Психологи давно выяснили, что мы, индивиды, обладаем разными видами личных воспоминаний. Одно дело помнить, как ездить на велосипеде; другое – помнить, как называется столица Франции; и третье – помнить, чт'o мы вчера ели на обед.
Помнить, как совершать телесные действия – глубоко дышать, плавать, выполнять бэкхенд, – память «процедуральная». Она очень важна. Но поскольку она не имеет отношения к теме данной книги, мы не будем ее касаться. Однако есть два других вида памяти, которые имеют к ней самое прямое отношение и которые нельзя путать.
В 1972 году экспериментальный психолог Энгел Тулвинг опубликовал новаторскую статью, где провел грань между «эпизодной» и «семантической» памятью.1 Именно эпизодную память имеет в виду большинство из нас, когда касаются «воспоминаний» о прошлом. Она включает события, которые происходили с нами лично: что мы делали на первом свидании, как недавно поссорились с кем-то из близких или куда ездили в отпуск прошлым летом. Тут неизбежны ошибки, и обычно у нас нет способа проверить точность воспоминаний. Возможно, мы четко и ясно помним, где услышали о терактах 11 сентября 2001 года (с разрушением башен Всемирного торгового центра в Нью-Йорке), но, как показали психологи, очевидные воспоминания о подобных вещах во многих случаях ошибочны.2
Психологи проводили тонкие различия между разными видами эпизодной памяти, но в целом – это память об эпизодах из нашей жизни. А есть еще память семантическая. Она включает фактическую информацию о мире, причем не только факты из нашего личного опыта. Все мы знаем, что Нил – крупнейшая река Египта (даже если не плавали там на лодке) или что Дьюк выиграл чемпионат NCAA по баскетболу в 2015 году (даже если не видели игру). Большая часть наших знаний о мире включает информацию, не затрагивающую нас лично: от математических уравнений (каков квадратный корень из 81?) до геологии (что такое тектоническая плита?) и истории (кем был Карл Великий?). Сюда относится большая часть знаний, усвоенных нами в школе и за ее пределами.
Эпизодная и семантическая память тесно переплетены между собой.

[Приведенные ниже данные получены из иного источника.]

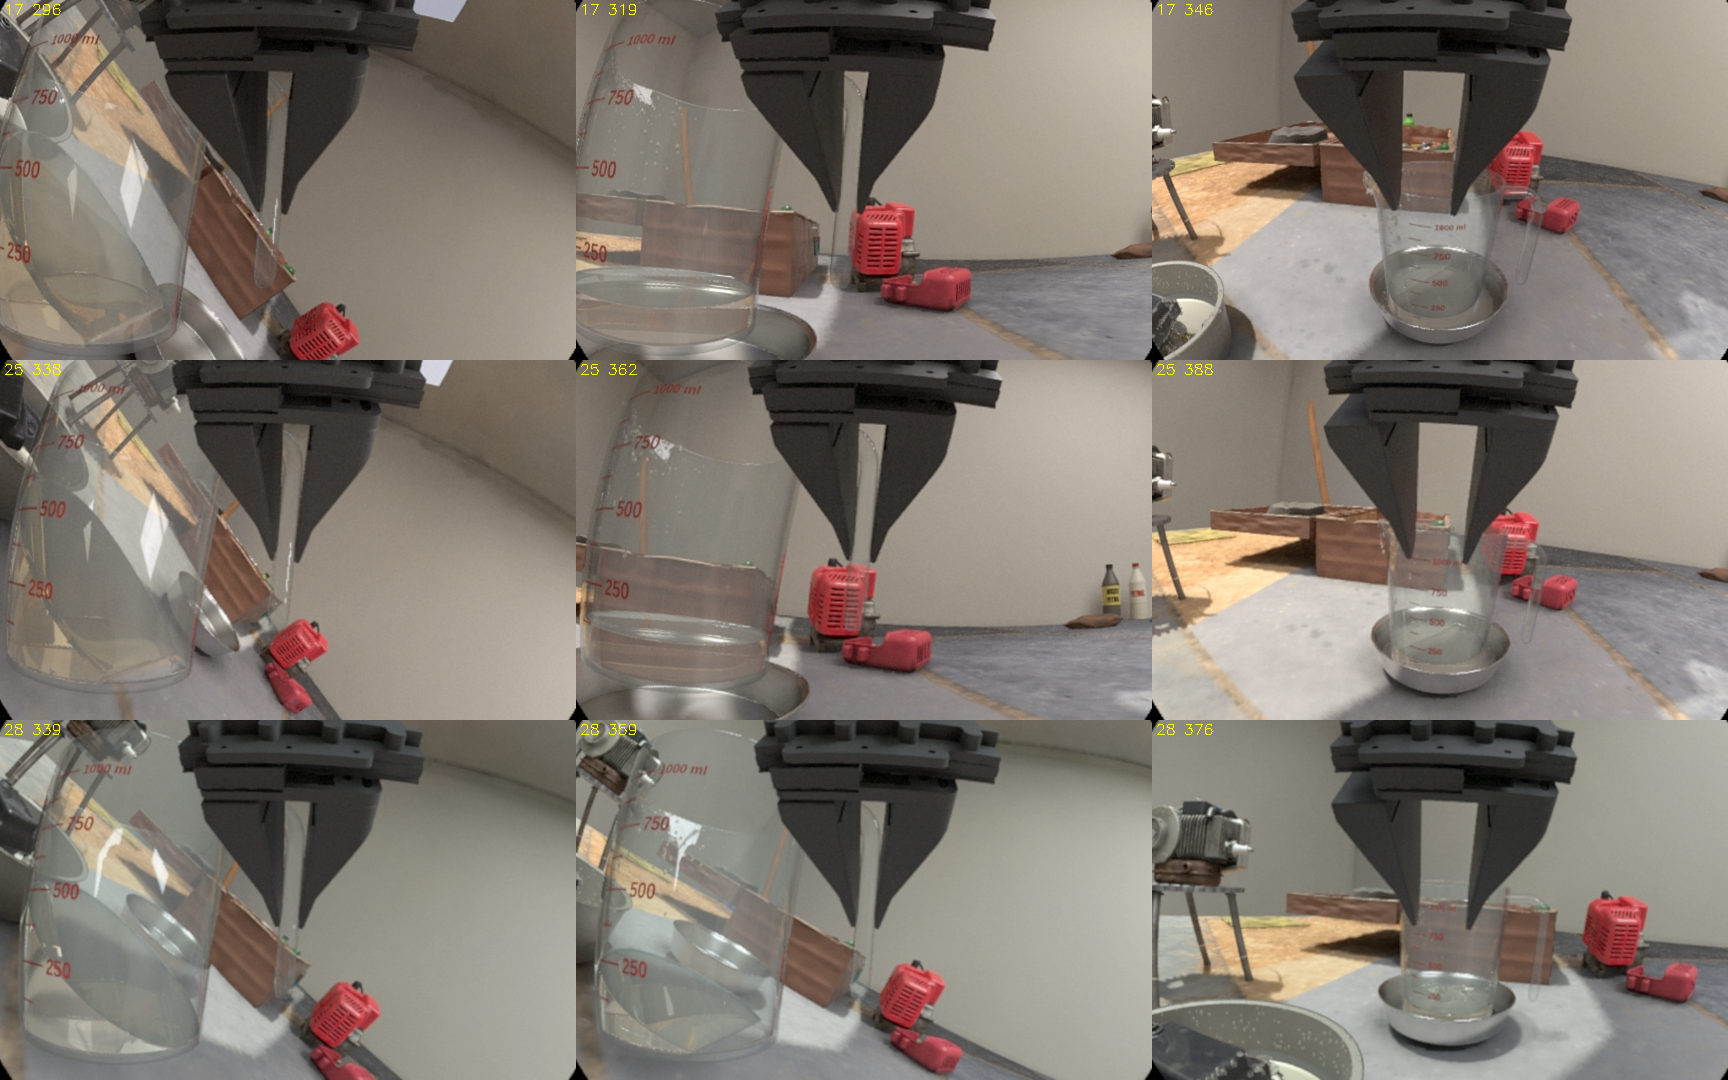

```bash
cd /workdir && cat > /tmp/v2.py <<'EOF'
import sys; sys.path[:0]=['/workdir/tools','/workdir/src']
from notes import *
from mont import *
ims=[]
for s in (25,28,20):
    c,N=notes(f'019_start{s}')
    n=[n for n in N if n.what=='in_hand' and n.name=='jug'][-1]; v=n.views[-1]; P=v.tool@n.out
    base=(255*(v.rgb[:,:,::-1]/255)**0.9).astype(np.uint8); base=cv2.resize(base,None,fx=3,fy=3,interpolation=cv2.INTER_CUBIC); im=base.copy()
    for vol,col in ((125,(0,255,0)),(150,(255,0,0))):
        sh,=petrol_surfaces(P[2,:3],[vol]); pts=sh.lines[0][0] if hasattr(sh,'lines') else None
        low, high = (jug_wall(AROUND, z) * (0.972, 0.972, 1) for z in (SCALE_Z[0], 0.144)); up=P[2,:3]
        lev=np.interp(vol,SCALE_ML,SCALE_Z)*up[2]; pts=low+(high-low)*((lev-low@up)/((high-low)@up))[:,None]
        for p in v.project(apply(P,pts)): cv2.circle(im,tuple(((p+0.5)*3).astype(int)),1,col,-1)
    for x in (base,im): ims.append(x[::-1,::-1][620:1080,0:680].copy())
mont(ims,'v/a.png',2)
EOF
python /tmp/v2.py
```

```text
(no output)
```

Квадратный корень от 81 нам известен и стал частью нашей семантической памяти потому, что в прошлом мы узнали о нем от преподавателя или из учебника. Мы зубрили его и писали контрольную работу. Стало быть, здесь задействованы эпизоды из нашей жизни. Но скорее всего у нас нет эпизодной памяти о том, когда и как это случилось. Есть лишь семантическая память о факте. Вмести с тем мы не можем воспринимать окружающий мир и хранить воспоминания об этом восприятии без семантического знания, которое мы помним: что такое число? Что такое учитель? Что такое контрольная работа? Так оба вида памяти тесно переплетаются друг с другом, но и ясно различаются.
Одна из удивительных особенностей эпизодных и семантических воспоминаний состоит в том, что иногда они очень точны, а иногда – нет. Множество вещей мы помним неплохо, но к сожалению, память сплошь и рядом содержит аберрации. «Ложная» или «искаженная» память – в том смысле, какому я следую в данной книге – это память, которая включает ошибки.3 Время от времени (и с годами все чаще!) мы с сожалением обнаруживаем, что память подвела или обманула. Допустим, нам кажется, что столица Испании – Барселона. Это – ложное воспоминание. (Некоторые люди предпочтут слово «ошибка». Так и есть, но перед нами и случай неправильного воспоминания.) И если вы «помните», что ваш медовый месяц был в Сан-Франциско, хотя на самом деле он был в Филадельфии, это также ложное воспоминание.